Saturday, January 13, 2007

What a day.

I've been in a really odd place for the last couple of weeks. I came back from my trip to Portland to find out that a guy I knew and admired had been killed in Iraq in December. It was disheartening to learn that to say the least. I don't want to go into any more detail here until I have permission to do so, but I'll just say that with my feelings about the war, it is so incredibly sad to learn that a friend was killed doing his best to make the place better, while trying to help the people over there. Whatever you think about the policy in Iraq, please remember that on an individual level, the soldiers over there are, for the most part, interested in making the world a better place. They're giving their lives daily for the future of Iraq, and I hope for their sake and for the sake of the Iraqi citizens that a bright future awaits behind the curtain of uncertainty that we see today.

That said, I'm more certain than ever that the time has come for me to leave the military. The military doctors decided that the asthma they diagnosed 8 years ago has disappeared, or was never really there in the first place, so now I'm worldwide deployable again, meaning that I can go anywhere in the world at a moment's notice. (For the last 8 years I've only been able to be stationed within the continental United States due to the initial diagnosis back in 1997 when I wanted to return to England after my first year in Monterey.) When combined with the fact that I've been against much of what is going on in the world today with regards to the "War on Terror" and the effects of the Patriot Act, there is no doubt that I have to leave the military if I'm going to be true to myself.

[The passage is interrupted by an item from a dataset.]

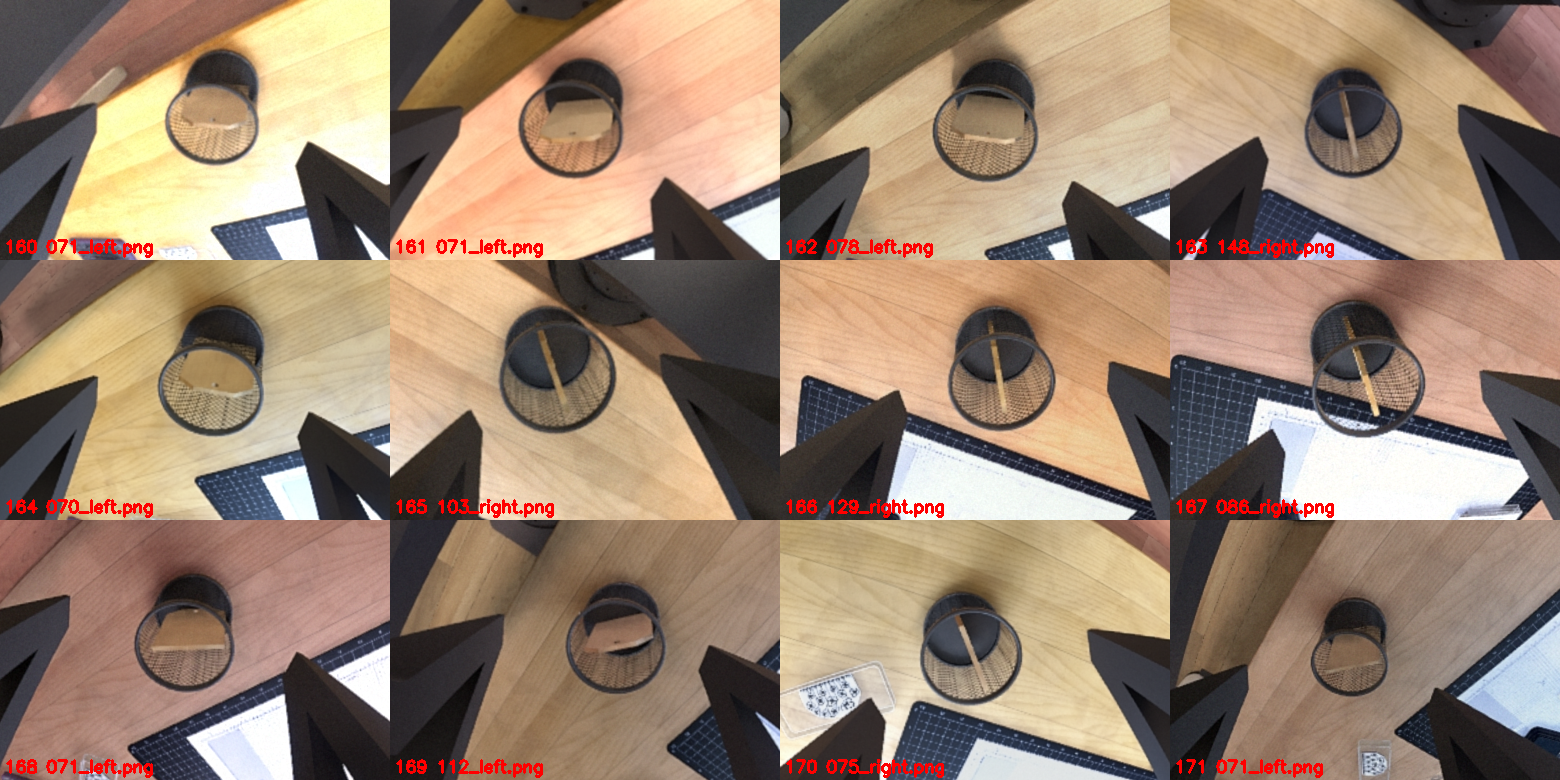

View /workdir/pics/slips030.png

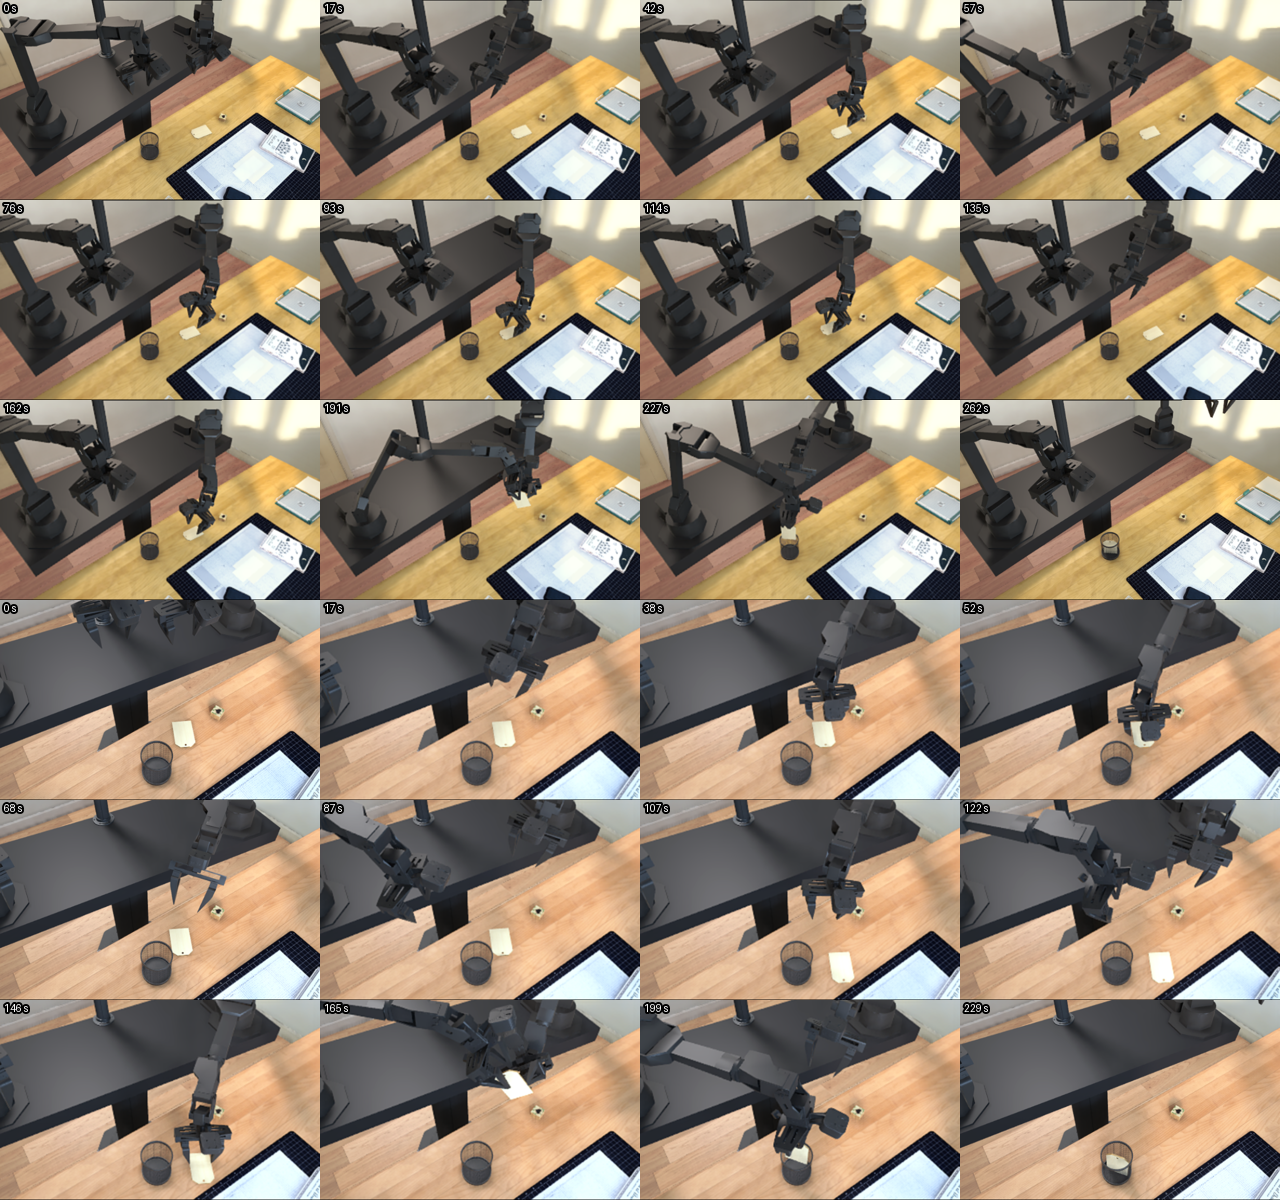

I think about using my Arabic in a way that lends itself more to the ideals that I believe in, although I do think that the military needs Arabic linguists and I'm honored to have the opportunity to teach the language. If I'm going to be a part of the "Western Machine," I want to have a function that is completely in line with my principles. I think about doing translating for immigrants who are facing difficult legal proceedings, or families who are trying to find relatives who have just "disappeared" into a cloud of patriotic acting smoke. I fantasize about going off to Cairo or Jordan for 6 months to a year to really improve my speaking skills and my knowledge of the culture that fascinates me. On the other hand, I'm totally enthralled with the macro-level scientific processes. I don't like the lab research. I want to be outside getting my boots muddy in the swamp, losing my compass over the edge of a cliff as I check my map, (or maybe I'll even settle down and get a GPS!) (I'm listening now for grumbles from Kate ;-) There is so much out there that I'm interested in. I want whatever I do to be for the benefit of mankind and the planet as a whole.

I've really been stressing about how I would be able to pay the bills in August when I leave the service. I'm not so worried about anything beyond that at the moment. I know that getting out is what I need to do for my sanity and to be in line with my ethics, to feel that I've been true to myself and to my true calling in this life. I've been stricken with really bad headaches almost every night for the last two weeks as I've tried to wrap my head around the reality of all that is facing me. Today I believe that some of that stressing has finally come to an end.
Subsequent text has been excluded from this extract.